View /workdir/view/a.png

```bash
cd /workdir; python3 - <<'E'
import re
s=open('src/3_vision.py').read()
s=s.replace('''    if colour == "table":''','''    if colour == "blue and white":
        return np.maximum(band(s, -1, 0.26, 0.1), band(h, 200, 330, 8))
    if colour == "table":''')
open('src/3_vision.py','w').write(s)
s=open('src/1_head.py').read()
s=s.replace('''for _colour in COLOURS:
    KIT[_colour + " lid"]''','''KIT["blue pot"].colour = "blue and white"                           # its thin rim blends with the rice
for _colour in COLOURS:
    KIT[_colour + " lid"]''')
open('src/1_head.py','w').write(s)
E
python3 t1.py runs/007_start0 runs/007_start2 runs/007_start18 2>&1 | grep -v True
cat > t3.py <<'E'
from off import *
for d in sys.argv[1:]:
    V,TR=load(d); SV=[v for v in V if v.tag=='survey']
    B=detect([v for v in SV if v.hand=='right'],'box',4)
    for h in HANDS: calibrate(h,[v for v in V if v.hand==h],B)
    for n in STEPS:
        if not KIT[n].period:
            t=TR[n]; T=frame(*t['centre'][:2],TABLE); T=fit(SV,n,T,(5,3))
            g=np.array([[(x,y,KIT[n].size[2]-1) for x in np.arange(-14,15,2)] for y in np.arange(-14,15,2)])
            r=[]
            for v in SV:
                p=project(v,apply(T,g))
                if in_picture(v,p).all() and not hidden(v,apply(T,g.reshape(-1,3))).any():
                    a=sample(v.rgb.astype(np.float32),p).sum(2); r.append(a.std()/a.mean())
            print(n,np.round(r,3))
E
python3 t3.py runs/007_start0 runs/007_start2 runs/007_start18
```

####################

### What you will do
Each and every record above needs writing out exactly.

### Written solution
View /workdir/view/a.png

```bash
cd /workdir; python3 - <<'E'
import re
s=open('src/3_vision.py').read()
s=s.replace('''    if colour == "table":''','''    if colour == "blue and white":
        return np.maximum(band(s, -1, 0.26, 0.1), band(h, 200, 330, 8))
    if colour == "table":''')
open('src/3_vision.py','w').write(s)
s=open('src/1_head.py').read()
s=s.replace('''for _colour in COLOURS:
    KIT[_colour + " lid"]''','''KIT["blue pot"].colour = "blue and white"                           # its thin rim blends with the rice
for _colour in COLOURS:
    KIT[_colour + " lid"]''')
open('src/1_head.py','w').write(s)
E
python3 t1.py runs/007_start0 runs/007_start2 runs/007_start18 2>&1 | grep -v True
cat > t3.py <<'E'
from off import *
for d in sys.argv[1:]:
    V,TR=load(d); SV=[v for v in V if v.tag=='survey']
    B=detect([v for v in SV if v.hand=='right'],'box',4)
    for h in HANDS: calibrate(h,[v for v in V if v.hand==h],B)
    for n in STEPS:
        if not KIT[n].period:
            t=TR[n]; T=frame(*t['centre'][:2],TABLE); T=fit(SV,n,T,(5,3))
            g=np.array([[(x,y,KIT[n].size[2]-1) for x in np.arange(-14,15,2)] for y in np.arange(-14,15,2)])
            r=[]
            for v in SV:
                p=project(v,apply(T,g))
                if in_picture(v,p).all() and not hidden(v,apply(T,g.reshape(-1,3))).any():
                    a=sample(v.rgb.astype(np.float32),p).sum(2); r.append(a.std()/a.mean())
            print(n,np.round(r,3))
E
python3 t3.py runs/007_start0 runs/007_start2 runs/007_start18
```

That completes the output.